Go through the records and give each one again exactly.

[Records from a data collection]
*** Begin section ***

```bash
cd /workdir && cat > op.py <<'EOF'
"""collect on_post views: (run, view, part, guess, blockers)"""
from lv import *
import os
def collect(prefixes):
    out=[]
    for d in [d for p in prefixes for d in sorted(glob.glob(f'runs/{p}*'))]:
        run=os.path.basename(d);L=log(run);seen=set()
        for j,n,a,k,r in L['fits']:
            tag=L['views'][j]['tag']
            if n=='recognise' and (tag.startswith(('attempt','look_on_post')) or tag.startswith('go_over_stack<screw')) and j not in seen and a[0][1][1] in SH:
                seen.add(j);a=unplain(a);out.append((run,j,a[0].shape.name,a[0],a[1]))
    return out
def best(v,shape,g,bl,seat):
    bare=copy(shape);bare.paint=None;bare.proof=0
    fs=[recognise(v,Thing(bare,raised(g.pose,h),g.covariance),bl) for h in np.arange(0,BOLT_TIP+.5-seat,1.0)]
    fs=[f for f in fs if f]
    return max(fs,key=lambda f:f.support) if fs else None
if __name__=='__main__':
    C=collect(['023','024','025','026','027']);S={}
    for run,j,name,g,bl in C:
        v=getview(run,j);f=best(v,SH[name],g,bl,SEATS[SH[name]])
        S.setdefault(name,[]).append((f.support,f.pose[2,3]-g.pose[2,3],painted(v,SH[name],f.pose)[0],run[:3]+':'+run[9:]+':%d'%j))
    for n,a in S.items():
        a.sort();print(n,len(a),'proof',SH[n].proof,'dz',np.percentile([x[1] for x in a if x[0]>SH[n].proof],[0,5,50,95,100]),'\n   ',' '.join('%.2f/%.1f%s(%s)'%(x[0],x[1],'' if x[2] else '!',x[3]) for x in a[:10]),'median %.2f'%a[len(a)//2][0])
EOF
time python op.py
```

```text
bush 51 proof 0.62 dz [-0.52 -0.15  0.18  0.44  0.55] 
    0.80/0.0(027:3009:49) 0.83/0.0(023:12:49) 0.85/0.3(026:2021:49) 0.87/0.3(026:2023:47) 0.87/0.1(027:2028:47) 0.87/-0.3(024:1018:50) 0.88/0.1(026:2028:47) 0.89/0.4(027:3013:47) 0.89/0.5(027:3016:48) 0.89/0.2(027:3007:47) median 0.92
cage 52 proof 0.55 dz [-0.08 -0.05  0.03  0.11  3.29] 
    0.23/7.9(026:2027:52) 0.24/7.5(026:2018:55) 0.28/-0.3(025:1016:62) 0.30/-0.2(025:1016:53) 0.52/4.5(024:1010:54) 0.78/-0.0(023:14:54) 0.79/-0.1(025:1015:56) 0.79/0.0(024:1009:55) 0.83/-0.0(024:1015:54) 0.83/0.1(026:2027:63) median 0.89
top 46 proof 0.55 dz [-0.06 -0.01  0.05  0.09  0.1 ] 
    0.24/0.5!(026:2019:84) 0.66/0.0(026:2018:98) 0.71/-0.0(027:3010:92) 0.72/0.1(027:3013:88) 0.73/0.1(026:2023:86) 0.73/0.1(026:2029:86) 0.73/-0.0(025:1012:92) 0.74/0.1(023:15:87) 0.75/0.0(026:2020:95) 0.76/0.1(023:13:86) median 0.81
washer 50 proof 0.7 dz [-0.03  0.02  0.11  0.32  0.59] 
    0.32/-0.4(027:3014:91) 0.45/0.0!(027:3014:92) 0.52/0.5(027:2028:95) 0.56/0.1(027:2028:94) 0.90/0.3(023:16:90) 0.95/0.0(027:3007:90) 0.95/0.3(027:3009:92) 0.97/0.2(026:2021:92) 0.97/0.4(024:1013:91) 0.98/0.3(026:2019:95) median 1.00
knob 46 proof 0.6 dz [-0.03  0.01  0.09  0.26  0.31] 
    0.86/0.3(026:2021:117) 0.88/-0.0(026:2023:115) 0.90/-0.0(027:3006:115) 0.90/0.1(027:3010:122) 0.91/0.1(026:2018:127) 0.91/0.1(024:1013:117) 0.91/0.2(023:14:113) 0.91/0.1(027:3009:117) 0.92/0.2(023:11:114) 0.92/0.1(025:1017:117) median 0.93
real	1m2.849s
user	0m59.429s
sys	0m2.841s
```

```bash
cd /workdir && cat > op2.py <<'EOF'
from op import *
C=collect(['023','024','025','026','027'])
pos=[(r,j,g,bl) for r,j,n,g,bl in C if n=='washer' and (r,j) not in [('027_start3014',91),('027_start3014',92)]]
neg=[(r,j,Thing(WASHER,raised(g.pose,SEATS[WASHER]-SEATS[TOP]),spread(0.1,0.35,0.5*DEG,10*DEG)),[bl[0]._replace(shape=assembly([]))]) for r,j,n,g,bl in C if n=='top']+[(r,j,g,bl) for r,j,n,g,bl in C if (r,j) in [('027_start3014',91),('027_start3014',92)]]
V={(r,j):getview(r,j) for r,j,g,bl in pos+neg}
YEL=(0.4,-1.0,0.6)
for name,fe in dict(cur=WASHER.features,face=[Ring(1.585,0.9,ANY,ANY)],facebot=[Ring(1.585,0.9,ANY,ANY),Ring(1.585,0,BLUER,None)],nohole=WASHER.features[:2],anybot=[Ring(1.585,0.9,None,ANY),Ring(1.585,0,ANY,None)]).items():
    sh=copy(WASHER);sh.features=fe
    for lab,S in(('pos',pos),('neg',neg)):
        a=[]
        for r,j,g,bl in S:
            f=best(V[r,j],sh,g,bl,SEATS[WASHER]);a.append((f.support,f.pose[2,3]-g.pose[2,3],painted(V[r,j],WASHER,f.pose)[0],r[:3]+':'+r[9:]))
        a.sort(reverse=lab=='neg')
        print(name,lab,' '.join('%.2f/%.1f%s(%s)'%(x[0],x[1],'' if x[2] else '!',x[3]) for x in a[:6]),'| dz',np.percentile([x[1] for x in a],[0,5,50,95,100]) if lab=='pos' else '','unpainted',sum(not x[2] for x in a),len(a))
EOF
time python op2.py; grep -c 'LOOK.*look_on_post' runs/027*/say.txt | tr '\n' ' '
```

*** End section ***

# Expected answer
```bash
cd /workdir && cat > op.py <<'EOF'
"""collect on_post views: (run, view, part, guess, blockers)"""
from lv import *
import os
def collect(prefixes):
    out=[]
    for d in [d for p in prefixes for d in sorted(glob.glob(f'runs/{p}*'))]:
        run=os.path.basename(d);L=log(run);seen=set()
        for j,n,a,k,r in L['fits']:
            tag=L['views'][j]['tag']
            if n=='recognise' and (tag.startswith(('attempt','look_on_post')) or tag.startswith('go_over_stack<screw')) and j not in seen and a[0][1][1] in SH:
                seen.add(j);a=unplain(a);out.append((run,j,a[0].shape.name,a[0],a[1]))
    return out
def best(v,shape,g,bl,seat):
    bare=copy(shape);bare.paint=None;bare.proof=0
    fs=[recognise(v,Thing(bare,raised(g.pose,h),g.covariance),bl) for h in np.arange(0,BOLT_TIP+.5-seat,1.0)]
    fs=[f for f in fs if f]
    return max(fs,key=lambda f:f.support) if fs else None
if __name__=='__main__':
    C=collect(['023','024','025','026','027']);S={}
    for run,j,name,g,bl in C:
        v=getview(run,j);f=best(v,SH[name],g,bl,SEATS[SH[name]])
        S.setdefault(name,[]).append((f.support,f.pose[2,3]-g.pose[2,3],painted(v,SH[name],f.pose)[0],run[:3]+':'+run[9:]+':%d'%j))
    for n,a in S.items():
        a.sort();print(n,len(a),'proof',SH[n].proof,'dz',np.percentile([x[1] for x in a if x[0]>SH[n].proof],[0,5,50,95,100]),'\n   ',' '.join('%.2f/%.1f%s(%s)'%(x[0],x[1],'' if x[2] else '!',x[3]) for x in a[:10]),'median %.2f'%a[len(a)//2][0])
EOF
time python op.py
```

```text
bush 51 proof 0.62 dz [-0.52 -0.15  0.18  0.44  0.55] 
    0.80/0.0(027:3009:49) 0.83/0.0(023:12:49) 0.85/0.3(026:2021:49) 0.87/0.3(026:2023:47) 0.87/0.1(027:2028:47) 0.87/-0.3(024:1018:50) 0.88/0.1(026:2028:47) 0.89/0.4(027:3013:47) 0.89/0.5(027:3016:48) 0.89/0.2(027:3007:47) median 0.92
cage 52 proof 0.55 dz [-0.08 -0.05  0.03  0.11  3.29] 
    0.23/7.9(026:2027:52) 0.24/7.5(026:2018:55) 0.28/-0.3(025:1016:62) 0.30/-0.2(025:1016:53) 0.52/4.5(024:1010:54) 0.78/-0.0(023:14:54) 0.79/-0.1(025:1015:56) 0.79/0.0(024:1009:55) 0.83/-0.0(024:1015:54) 0.83/0.1(026:2027:63) median 0.89
top 46 proof 0.55 dz [-0.06 -0.01  0.05  0.09  0.1 ] 
    0.24/0.5!(026:2019:84) 0.66/0.0(026:2018:98) 0.71/-0.0(027:3010:92) 0.72/0.1(027:3013:88) 0.73/0.1(026:2023:86) 0.73/0.1(026:2029:86) 0.73/-0.0(025:1012:92) 0.74/0.1(023:15:87) 0.75/0.0(026:2020:95) 0.76/0.1(023:13:86) median 0.81
washer 50 proof 0.7 dz [-0.03  0.02  0.11  0.32  0.59] 
    0.32/-0.4(027:3014:91) 0.45/0.0!(027:3014:92) 0.52/0.5(027:2028:95) 0.56/0.1(027:2028:94) 0.90/0.3(023:16:90) 0.95/0.0(027:3007:90) 0.95/0.3(027:3009:92) 0.97/0.2(026:2021:92) 0.97/0.4(024:1013:91) 0.98/0.3(026:2019:95) median 1.00
knob 46 proof 0.6 dz [-0.03  0.01  0.09  0.26  0.31] 
    0.86/0.3(026:2021:117) 0.88/-0.0(026:2023:115) 0.90/-0.0(027:3006:115) 0.90/0.1(027:3010:122) 0.91/0.1(026:2018:127) 0.91/0.1(024:1013:117) 0.91/0.2(023:14:113) 0.91/0.1(027:3009:117) 0.92/0.2(023:11:114) 0.92/0.1(025:1017:117) median 0.93
real	1m2.849s
user	0m59.429s
sys	0m2.841s
```

```bash
cd /workdir && cat > op2.py <<'EOF'
from op import *
C=collect(['023','024','025','026','027'])
pos=[(r,j,g,bl) for r,j,n,g,bl in C if n=='washer' and (r,j) not in [('027_start3014',91),('027_start3014',92)]]
neg=[(r,j,Thing(WASHER,raised(g.pose,SEATS[WASHER]-SEATS[TOP]),spread(0.1,0.35,0.5*DEG,10*DEG)),[bl[0]._replace(shape=assembly([]))]) for r,j,n,g,bl in C if n=='top']+[(r,j,g,bl) for r,j,n,g,bl in C if (r,j) in [('027_start3014',91),('027_start3014',92)]]
V={(r,j):getview(r,j) for r,j,g,bl in pos+neg}
YEL=(0.4,-1.0,0.6)
for name,fe in dict(cur=WASHER.features,face=[Ring(1.585,0.9,ANY,ANY)],facebot=[Ring(1.585,0.9,ANY,ANY),Ring(1.585,0,BLUER,None)],nohole=WASHER.features[:2],anybot=[Ring(1.585,0.9,None,ANY),Ring(1.585,0,ANY,None)]).items():
    sh=copy(WASHER);sh.features=fe
    for lab,S in(('pos',pos),('neg',neg)):
        a=[]
        for r,j,g,bl in S:
            f=best(V[r,j],sh,g,bl,SEATS[WASHER]);a.append((f.support,f.pose[2,3]-g.pose[2,3],painted(V[r,j],WASHER,f.pose)[0],r[:3]+':'+r[9:]))
        a.sort(reverse=lab=='neg')
        print(name,lab,' '.join('%.2f/%.1f%s(%s)'%(x[0],x[1],'' if x[2] else '!',x[3]) for x in a[:6]),'| dz',np.percentile([x[1] for x in a],[0,5,50,95,100]) if lab=='pos' else '','unpainted',sum(not x[2] for x in a),len(a))
EOF
time python op2.py; grep -c 'LOOK.*look_on_post' runs/027*/say.txt | tr '\n' ' '
```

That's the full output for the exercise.